Seriously, beautiful people, I need help here. I feel like I smell like tagine of chicken meslalla with homemade preserved lemons. Help!

On another note, just this very evening, my laptop stopped functioning as a laptop and has come to think of itself only as a desktop. Every time I unplug it, it dies. All I have to say is, WTF?! Dear readers, help on this too, please! The thing is brand new! Alas.

On still another note (this one's an E flat), doesn't the nice forest scene on my blog make you feel relaxed and happy? Yeah? I did that just for you.

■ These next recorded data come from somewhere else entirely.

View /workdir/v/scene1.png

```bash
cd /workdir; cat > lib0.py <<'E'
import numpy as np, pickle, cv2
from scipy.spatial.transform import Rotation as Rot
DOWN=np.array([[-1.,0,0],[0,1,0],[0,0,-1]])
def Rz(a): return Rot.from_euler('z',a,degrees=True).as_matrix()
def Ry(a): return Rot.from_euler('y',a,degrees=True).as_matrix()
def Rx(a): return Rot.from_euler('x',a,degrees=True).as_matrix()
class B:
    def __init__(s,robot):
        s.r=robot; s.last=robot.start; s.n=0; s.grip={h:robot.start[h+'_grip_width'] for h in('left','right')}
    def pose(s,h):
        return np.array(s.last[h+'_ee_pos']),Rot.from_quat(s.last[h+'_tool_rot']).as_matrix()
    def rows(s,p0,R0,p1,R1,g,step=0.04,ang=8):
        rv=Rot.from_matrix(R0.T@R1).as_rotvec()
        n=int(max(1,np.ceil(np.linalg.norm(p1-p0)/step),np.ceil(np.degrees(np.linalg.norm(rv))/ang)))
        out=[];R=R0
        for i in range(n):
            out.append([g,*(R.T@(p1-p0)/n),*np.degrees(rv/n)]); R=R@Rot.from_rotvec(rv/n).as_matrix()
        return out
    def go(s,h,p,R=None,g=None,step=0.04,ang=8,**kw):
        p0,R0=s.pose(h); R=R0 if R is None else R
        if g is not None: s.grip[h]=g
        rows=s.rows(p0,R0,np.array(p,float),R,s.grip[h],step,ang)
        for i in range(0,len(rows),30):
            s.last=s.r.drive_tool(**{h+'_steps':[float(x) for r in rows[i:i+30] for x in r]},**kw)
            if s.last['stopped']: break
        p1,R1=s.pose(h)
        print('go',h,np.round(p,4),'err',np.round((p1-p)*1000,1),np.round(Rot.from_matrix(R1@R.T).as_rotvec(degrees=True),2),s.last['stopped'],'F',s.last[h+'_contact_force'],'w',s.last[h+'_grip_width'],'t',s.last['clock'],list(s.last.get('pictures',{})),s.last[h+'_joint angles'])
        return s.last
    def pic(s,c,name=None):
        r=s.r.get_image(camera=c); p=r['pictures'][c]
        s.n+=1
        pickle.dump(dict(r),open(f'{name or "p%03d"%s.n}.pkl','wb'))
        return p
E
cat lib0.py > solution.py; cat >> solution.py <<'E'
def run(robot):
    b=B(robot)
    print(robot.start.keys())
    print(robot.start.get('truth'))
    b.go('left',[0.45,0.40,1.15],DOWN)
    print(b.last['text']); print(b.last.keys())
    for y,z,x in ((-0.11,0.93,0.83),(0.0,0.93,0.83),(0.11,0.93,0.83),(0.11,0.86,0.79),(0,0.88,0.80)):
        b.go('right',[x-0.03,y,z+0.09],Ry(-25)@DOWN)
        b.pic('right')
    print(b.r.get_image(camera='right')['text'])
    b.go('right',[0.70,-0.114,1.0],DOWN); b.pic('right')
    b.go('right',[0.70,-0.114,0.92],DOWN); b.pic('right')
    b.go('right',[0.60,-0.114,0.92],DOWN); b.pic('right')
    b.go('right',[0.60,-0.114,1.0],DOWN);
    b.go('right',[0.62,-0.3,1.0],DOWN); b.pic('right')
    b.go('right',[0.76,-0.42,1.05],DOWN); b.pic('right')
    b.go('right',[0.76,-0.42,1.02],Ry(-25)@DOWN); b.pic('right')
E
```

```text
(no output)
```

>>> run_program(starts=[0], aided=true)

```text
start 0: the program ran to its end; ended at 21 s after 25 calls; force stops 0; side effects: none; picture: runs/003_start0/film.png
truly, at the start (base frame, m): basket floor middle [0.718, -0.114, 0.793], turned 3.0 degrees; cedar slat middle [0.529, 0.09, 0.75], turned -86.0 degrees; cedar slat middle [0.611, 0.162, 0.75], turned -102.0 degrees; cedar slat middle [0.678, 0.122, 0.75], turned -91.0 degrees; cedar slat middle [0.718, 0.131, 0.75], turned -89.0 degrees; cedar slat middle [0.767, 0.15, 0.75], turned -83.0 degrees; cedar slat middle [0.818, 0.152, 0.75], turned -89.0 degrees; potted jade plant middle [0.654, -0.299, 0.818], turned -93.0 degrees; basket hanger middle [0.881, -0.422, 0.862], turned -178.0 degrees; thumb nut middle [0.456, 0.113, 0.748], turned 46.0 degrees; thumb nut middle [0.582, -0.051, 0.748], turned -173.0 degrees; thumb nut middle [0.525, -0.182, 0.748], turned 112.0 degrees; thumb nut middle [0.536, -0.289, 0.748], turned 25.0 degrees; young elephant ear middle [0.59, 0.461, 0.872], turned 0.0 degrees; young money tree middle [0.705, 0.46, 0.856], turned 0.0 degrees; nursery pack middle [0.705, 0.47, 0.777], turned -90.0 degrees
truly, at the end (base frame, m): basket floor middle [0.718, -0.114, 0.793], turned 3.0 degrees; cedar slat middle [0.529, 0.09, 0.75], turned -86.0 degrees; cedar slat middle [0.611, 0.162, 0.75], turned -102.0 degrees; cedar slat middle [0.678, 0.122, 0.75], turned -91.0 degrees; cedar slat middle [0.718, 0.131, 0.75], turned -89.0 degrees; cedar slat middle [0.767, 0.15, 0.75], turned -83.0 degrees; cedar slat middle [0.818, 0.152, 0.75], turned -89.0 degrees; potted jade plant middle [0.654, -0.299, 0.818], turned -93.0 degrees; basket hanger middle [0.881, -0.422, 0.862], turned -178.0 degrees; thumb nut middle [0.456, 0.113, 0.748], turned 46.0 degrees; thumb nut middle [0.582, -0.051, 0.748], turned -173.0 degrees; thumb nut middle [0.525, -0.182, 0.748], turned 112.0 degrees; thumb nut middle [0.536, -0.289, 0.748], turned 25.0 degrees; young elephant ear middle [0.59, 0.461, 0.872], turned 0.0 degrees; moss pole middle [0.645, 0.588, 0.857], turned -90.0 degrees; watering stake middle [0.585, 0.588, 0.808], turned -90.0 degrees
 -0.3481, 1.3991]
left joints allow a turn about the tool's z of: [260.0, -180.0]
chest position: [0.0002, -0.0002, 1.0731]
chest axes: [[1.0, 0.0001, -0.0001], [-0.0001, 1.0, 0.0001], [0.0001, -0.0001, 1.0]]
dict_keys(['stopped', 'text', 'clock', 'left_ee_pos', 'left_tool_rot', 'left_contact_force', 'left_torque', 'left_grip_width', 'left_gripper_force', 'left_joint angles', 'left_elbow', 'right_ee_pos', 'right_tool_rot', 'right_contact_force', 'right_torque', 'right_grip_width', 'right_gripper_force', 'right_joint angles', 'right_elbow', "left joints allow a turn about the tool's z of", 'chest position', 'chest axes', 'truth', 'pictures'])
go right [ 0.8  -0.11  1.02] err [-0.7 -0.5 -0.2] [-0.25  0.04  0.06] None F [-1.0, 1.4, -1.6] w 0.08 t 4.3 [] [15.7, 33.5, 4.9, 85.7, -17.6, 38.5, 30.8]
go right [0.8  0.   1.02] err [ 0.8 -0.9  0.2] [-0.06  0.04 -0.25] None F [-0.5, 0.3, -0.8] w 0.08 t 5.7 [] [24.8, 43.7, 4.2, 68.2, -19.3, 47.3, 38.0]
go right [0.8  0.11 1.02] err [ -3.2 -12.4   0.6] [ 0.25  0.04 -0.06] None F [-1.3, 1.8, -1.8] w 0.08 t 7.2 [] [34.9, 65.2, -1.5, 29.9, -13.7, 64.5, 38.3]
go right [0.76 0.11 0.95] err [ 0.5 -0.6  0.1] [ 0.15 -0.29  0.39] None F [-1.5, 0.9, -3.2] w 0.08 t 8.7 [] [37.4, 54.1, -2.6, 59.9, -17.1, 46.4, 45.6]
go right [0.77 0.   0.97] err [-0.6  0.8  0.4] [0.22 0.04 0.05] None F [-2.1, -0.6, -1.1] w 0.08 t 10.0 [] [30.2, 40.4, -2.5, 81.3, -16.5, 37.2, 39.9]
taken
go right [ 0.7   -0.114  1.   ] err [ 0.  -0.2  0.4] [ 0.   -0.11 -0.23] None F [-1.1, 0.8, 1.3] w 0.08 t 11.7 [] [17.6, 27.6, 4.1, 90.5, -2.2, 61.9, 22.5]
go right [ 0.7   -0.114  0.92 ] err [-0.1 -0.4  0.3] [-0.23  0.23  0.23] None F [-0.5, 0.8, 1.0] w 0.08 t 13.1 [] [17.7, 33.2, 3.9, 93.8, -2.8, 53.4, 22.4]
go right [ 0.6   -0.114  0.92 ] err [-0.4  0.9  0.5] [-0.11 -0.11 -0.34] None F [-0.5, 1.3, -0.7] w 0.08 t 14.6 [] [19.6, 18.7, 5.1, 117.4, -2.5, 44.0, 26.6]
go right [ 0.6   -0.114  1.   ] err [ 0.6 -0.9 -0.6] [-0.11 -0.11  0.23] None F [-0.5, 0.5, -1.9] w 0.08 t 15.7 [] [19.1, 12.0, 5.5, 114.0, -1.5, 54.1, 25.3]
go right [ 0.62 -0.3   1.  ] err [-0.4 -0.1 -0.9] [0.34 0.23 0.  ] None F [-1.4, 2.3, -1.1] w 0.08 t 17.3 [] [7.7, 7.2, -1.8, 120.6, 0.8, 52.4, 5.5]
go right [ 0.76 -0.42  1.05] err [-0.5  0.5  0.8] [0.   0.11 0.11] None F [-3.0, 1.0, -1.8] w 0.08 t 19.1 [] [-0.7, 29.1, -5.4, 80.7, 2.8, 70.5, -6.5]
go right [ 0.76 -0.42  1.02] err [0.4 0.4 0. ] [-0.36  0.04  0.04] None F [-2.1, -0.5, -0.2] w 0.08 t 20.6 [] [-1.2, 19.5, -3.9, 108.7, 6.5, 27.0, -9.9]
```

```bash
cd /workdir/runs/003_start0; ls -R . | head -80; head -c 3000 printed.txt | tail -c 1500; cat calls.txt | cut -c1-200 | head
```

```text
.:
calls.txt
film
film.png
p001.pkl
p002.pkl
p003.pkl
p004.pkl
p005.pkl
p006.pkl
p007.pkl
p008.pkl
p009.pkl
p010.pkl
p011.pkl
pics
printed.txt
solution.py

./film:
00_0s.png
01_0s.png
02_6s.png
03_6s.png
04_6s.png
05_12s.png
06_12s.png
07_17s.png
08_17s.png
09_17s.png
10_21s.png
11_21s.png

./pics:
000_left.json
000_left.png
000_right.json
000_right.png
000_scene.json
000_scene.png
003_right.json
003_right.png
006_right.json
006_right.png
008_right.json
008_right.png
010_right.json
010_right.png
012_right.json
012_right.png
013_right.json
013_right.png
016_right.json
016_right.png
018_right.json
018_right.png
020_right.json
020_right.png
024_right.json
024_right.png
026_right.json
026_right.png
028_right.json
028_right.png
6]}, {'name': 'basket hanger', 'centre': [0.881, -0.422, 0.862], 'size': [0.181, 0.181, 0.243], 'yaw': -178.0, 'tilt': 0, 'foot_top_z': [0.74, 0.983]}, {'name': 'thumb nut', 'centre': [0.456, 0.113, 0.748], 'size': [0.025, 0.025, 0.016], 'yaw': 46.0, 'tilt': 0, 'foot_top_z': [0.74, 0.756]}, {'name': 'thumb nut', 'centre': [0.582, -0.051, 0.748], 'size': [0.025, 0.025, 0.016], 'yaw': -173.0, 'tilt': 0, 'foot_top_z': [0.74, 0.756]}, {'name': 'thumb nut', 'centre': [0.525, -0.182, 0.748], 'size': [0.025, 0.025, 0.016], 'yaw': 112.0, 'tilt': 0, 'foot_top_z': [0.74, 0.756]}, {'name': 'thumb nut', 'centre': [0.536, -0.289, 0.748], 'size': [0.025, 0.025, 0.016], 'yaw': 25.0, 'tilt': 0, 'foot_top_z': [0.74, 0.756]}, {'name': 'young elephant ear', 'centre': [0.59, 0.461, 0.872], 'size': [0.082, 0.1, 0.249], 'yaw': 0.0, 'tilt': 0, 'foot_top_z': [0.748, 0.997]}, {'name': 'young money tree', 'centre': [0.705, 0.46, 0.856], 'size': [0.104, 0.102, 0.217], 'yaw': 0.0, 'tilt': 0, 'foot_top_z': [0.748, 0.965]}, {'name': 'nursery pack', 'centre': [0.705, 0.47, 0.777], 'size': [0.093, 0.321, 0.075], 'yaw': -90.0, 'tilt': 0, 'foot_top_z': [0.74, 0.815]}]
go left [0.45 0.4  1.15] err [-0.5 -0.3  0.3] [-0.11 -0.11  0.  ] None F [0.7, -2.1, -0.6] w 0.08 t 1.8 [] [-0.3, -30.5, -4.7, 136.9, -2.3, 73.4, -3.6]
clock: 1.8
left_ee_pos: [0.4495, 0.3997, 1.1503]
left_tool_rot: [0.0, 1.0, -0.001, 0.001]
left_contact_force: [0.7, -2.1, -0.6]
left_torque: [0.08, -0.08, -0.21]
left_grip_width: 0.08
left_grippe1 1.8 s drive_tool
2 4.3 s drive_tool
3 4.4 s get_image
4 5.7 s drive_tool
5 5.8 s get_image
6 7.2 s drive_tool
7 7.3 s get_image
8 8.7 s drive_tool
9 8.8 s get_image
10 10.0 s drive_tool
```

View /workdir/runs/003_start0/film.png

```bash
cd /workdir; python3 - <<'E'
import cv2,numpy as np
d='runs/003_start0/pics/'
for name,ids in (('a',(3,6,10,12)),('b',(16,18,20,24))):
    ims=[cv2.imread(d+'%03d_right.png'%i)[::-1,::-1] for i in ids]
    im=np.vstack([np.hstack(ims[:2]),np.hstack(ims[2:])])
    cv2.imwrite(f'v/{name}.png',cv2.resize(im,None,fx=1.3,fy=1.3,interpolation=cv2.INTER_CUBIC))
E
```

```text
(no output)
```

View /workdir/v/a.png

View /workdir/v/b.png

Thursday, January 05, 2012

Soy Sauce!

I'm very sorry, dear readers, that I have not posted sooner, as I know you have been waiting with baited breath for my next installment. I sincerely hope your breath was only baited and not held, since you probably would have passed out by now. Side note: are baited breath and held breath the same things?

Anyway, it's tough to keep up with the blogging when you get home at 9 p.m. from work, and you're tired, and ohmygod, there's no soy sauce to go with the Trader Joe's pot stickers you just fried up because you're starving, and there's no real food, but there are inexplicably three (THREE!) bottles of worcestershire sauce in the fridge, even though you never cook anything that calls for worcestershire, and what exactly are they doing in the fridge to be multiplying like that?

So, you see, dear readers, my worcestershire sauce is possessed. That wasn't the original point of this blog, but it is now. Just something for y'all to think about. I will now try to concoct something in the kitchen that resembles something edible. G'night.